A une certaine étape de la mobilisation des masses sur
les mots d'ordre de la démocratie révolutionnaire, les soviets peuvent et
doivent surgir. Leur rôle historique dans chaque période donnée, en particulier
leurs rapports avec l'assemblée nationale, est déterminé par le niveau
politique du prolétariat, par la liaison entre celui-ci et la classe paysanne,
et par le caractère de la politique du parti prolétarien. Tôt ou tard, les
soviets doivent renverser la démocratie bourgeoise. Eux seuls sont capables de
mener la révolution démocratique jusqu'au bout et d'ouvrir ainsi l'ère de la
révolution socialiste.
Le poids spécifique des diverses revendications
démocratiques et transitoires dans la lutte du prolétariat, leurs liens mutuels
et leur ordre de succession sont déterminés par les particularités et les
conditions propres de chaque pays arriéré, pour une part considérable par le degré
de son retard.

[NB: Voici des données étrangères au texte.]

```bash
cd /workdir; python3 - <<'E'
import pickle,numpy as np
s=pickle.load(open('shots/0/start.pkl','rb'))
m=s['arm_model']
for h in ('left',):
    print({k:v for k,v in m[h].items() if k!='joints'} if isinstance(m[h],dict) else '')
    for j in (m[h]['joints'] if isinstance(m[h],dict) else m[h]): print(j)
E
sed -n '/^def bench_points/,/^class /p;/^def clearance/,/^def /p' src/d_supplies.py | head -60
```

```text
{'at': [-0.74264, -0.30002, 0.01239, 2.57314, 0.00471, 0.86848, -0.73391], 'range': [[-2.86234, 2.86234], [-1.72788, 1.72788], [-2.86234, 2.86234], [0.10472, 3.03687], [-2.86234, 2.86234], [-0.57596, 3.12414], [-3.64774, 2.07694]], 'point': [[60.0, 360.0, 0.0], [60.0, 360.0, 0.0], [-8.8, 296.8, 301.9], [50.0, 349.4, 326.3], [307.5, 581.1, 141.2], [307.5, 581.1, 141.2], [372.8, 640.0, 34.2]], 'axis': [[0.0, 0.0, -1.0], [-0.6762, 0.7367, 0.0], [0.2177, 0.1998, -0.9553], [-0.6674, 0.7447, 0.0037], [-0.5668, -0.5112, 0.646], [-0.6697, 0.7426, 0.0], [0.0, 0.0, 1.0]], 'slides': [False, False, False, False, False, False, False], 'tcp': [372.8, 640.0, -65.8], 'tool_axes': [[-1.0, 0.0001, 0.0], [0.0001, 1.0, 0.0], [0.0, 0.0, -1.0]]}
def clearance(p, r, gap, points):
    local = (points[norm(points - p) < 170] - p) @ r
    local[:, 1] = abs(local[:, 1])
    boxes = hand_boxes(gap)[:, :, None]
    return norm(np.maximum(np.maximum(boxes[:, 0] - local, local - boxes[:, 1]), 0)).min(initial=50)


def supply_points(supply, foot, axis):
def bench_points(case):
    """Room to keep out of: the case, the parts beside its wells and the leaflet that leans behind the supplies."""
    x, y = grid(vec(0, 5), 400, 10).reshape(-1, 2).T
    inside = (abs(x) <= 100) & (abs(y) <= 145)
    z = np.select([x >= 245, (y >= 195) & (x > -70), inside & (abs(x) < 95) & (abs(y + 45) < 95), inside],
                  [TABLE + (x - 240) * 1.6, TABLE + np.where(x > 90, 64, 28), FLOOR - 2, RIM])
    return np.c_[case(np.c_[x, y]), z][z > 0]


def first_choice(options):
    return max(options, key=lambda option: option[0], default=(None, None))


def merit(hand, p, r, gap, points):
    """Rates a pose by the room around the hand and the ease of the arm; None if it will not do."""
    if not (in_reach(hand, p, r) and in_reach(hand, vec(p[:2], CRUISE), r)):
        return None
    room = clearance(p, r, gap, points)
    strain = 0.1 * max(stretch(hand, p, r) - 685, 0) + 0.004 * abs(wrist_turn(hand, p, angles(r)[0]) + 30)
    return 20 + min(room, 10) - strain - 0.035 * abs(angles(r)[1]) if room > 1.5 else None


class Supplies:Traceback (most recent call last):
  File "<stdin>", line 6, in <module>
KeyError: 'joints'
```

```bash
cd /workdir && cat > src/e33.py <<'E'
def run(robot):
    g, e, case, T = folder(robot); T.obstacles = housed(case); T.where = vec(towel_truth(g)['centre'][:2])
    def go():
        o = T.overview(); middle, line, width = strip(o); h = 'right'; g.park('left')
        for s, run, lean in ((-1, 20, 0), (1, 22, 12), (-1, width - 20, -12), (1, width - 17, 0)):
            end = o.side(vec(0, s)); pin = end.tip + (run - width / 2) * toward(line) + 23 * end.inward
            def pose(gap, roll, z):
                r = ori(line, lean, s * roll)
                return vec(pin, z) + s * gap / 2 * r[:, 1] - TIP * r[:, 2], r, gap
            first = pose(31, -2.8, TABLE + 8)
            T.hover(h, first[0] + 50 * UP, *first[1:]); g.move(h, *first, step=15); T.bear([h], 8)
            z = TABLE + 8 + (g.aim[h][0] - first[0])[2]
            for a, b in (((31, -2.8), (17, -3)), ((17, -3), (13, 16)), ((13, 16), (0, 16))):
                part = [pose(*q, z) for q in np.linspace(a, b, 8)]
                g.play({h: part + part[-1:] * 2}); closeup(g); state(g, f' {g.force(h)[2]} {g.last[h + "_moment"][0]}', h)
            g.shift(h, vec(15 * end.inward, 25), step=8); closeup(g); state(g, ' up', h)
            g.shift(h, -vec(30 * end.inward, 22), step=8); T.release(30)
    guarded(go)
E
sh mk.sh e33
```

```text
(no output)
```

Cependant, la direction générale du développement
révolutionnaire peut être déterminée par la formule de la RÉVOLUTION
PERMANENTE, dans le sens qui a été définitivement donné à cette
formule par trois révolutions en Russie (1905, février 1917, octobre 1917).
L'Internationale "communiste" a donné aux
pays arriérés l'exemple classique de la manière dont on peut causer la ruine
d'une révolution pleine de force et de promesses. Lors de l'impétueuse montée
du mouvement des masses en Chine en 1925-1927, l'I.C. ne lança pas le mot
d'ordre d'assemblée nationale et, en même temps, interdit la formation de
soviets. Le parti bourgeois du Kuomingtang devait, selon le plan de Staline,
" remplacer " à la fois l'assemblée nationale et les soviets. Après
l'écrasement des masses par le Kuomintang, l'I.C. organisa, à Canton, une
caricature de soviet. Après l'effondrement inévitable de l'insurrection de
Canton, l'I.C. entra dans la voie de la guerre de partisans et des soviets
paysans, avec une complète passivité du prolétariat industriel. Aboutissant
ainsi à une impasse, l'I.C. profita de la guerre sino-japonaise pour liquider
d'un trait de plume la "Chine soviétique" en subordonnant, non
seulement "l'Armée rouge" paysanne, mais aussi le parti soi-disant
"communiste" au Kuomintang lui-même, c'est-à-dire à la bourgeoisie.
Après avoir trahi la révolution prolétarienne
internationale au nom de l'amitié avec les esclavagistes
"démocratiques", l'Internationale communiste ne pouvait manquer de
trahir également la lutte émancipatrice des peuples coloniaux, avec,
d'ailleurs, un cynisme encore plus grand que ne l'avait fait, avant elle, la
II° Internationale. L'une des tâches de la politique des Fronts populaires et de
la " défense nationale " est de transformer les centaines de millions
d'hommes de la population coloniale en chair à canon pour l'impérialisme "
démocratique ". Le drapeau de la lutte émancipatrice des peuples coloniaux
et semi-coloniaux, c'est-à-dire de plus de la moitié de l'humanité, est passé
définitivement aux mains de la IV° Internationale.